Cross sections of cochleae from B6.MRL-Atp6v1b1^vtx/vtx and MRL-Atp6v1b1^vtx/vtx mice. (A, B) Whole cochlear profiles from B6.MRL-Atp6v1b1^vtx/vtx (A) and MRL-Atp6v1b1^vtx/vtx mice (B) imaged at the same magnification. B6.MRL-Atp6v1b1^vtx/vtx mutants appear normal while MRL-Atp6v1b1^vtx/vtx mutants feature greatly reduced scala tympani (compare areas marked with *), missing interscalar septum between lower base and lower apex (compare areas marked with white arrows), and differences in the shape of spiral limbus and attachment point of Reissner’s membrane (compare black arrows). (C, D) Upper basal turn scala media profiles from different specimens of B6.MRL-Atp6v1b1^vtx/vtx (C) and MRL-Atp6v1b1^vtx/vtx mice (D) imaged at the same magnification. B6.MRL-Atp6v1b1^vtx/vtx mutants appear normal while MRL-Atp6v1b1^vtx/vtx mutants show widened profile, elongated and acellular spiral limbus, hair cell loss (see E, F), and spiral ligament degeneration (see G). (E, F) Enlarged views of organ of Corti from C,D show outer hair cell loss in MRL-Atp6v1b1^vtx/vtx mutant (black arrows). (G) Enlarged view of MRL-Atp6v1b1^vtx/vtx mutant stria vascularis from D shows thin and somewhat disorganized stria with near absence of type I and III fibrocytes (white arrow).
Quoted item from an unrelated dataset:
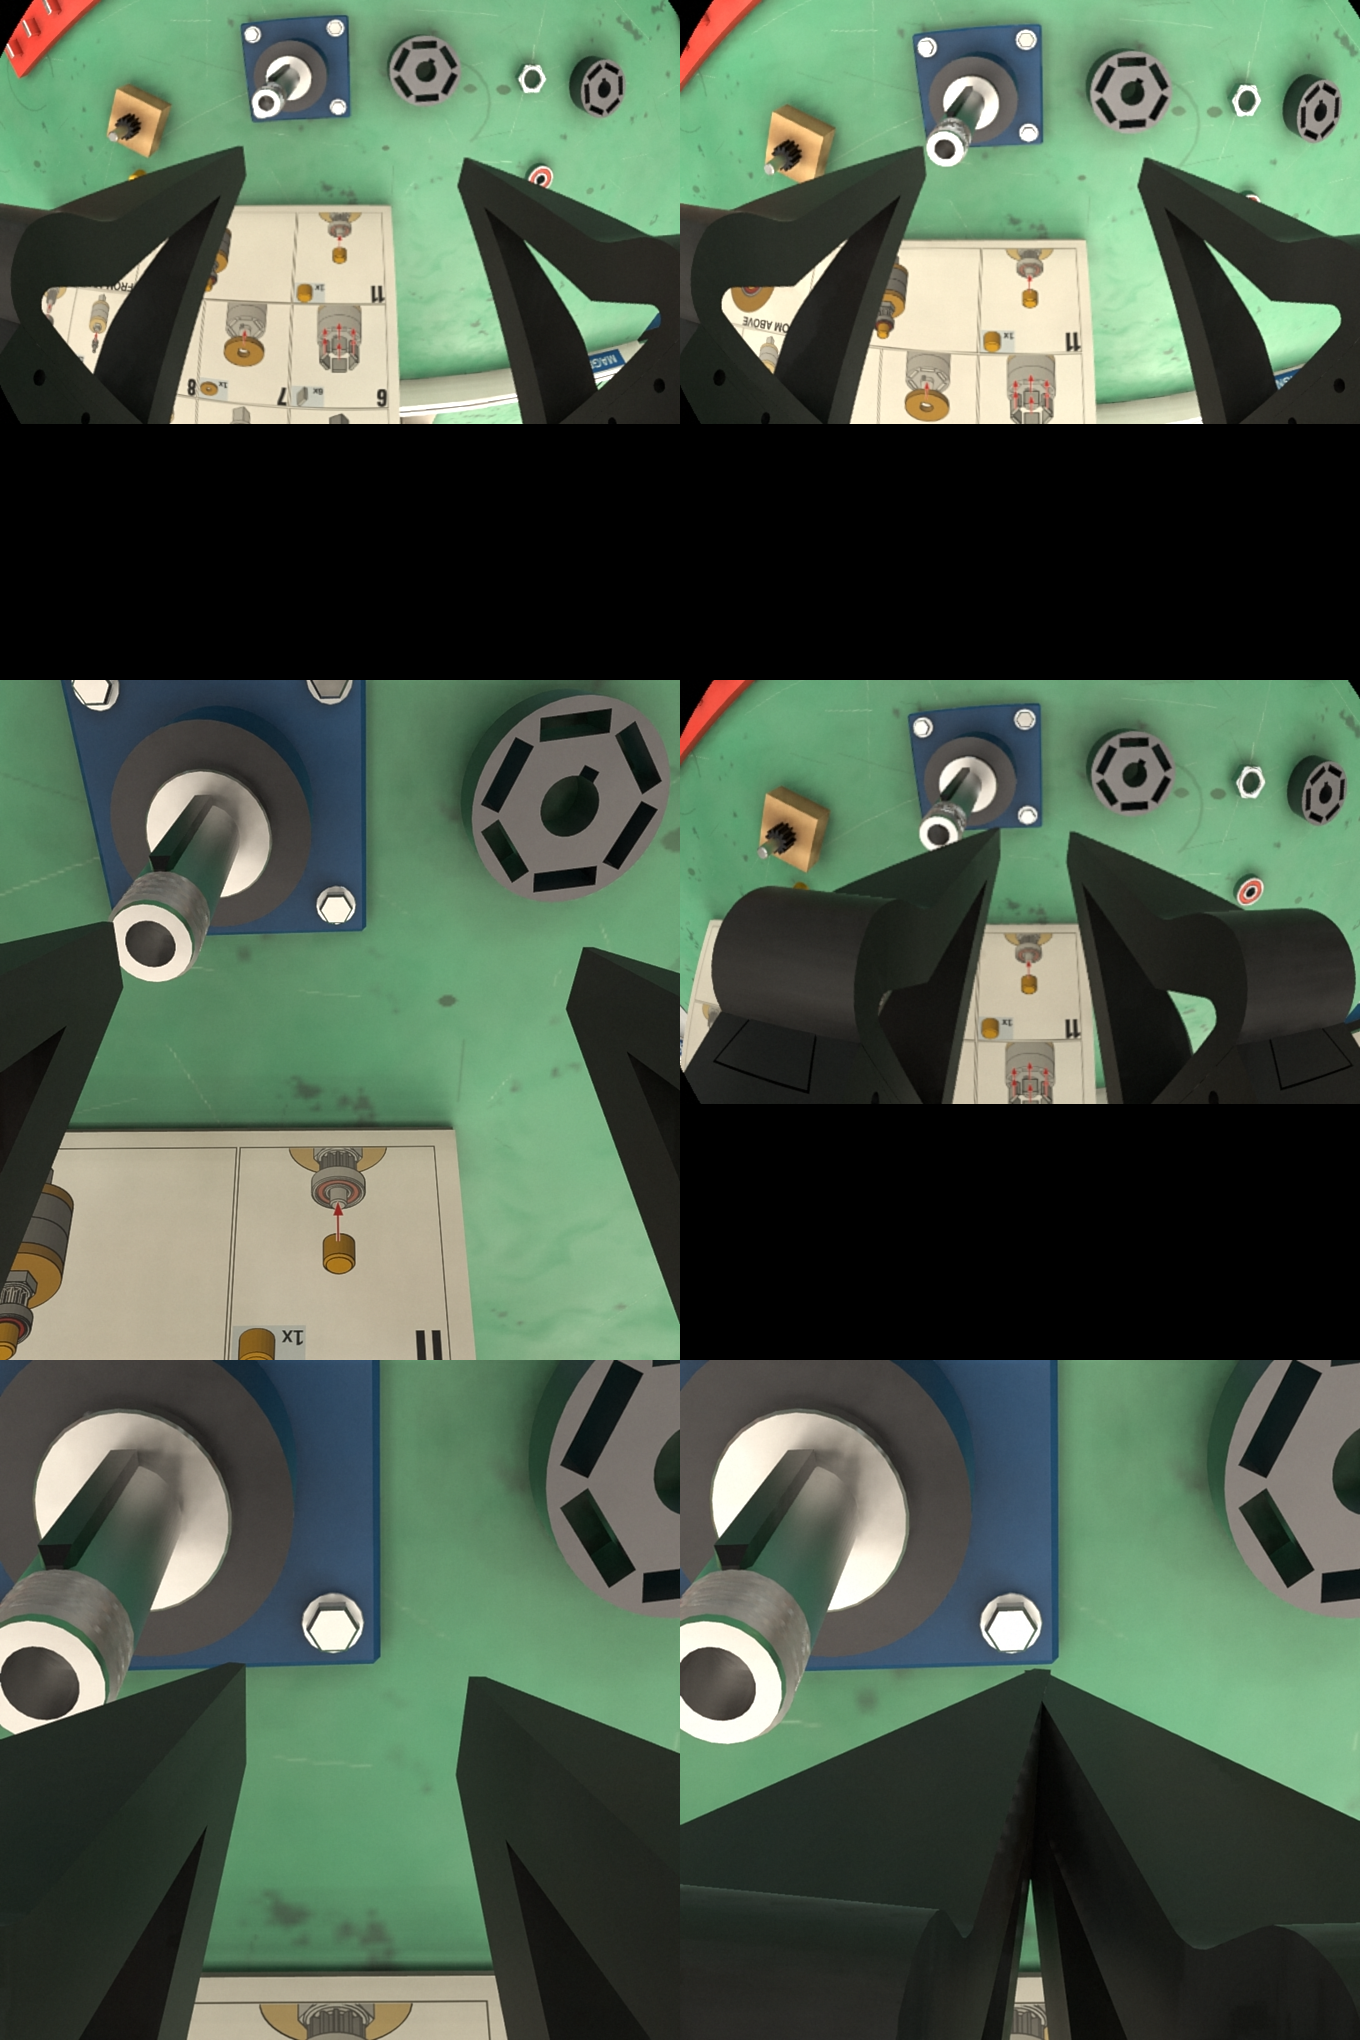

Scale bar in A applies to B. All other scale bars 20 µm. LB, Lower base; UB, Upper base; LA, Lower apex; UA, Upper apex; RWM, Round window membrane; Sp Lim, Spiral Limbus; Sp Lig, Spiral ligament; RM, Reissner’s membrane; StV, Stria vascularis; I, II, III, IV, Fibrocyte types by area; OC, Organ of Corti; IP, Inner pillar; OP, Outer pillar; DC, Deiters’ cells; IHC, Inner hair cell; OHC, Outer hair cell.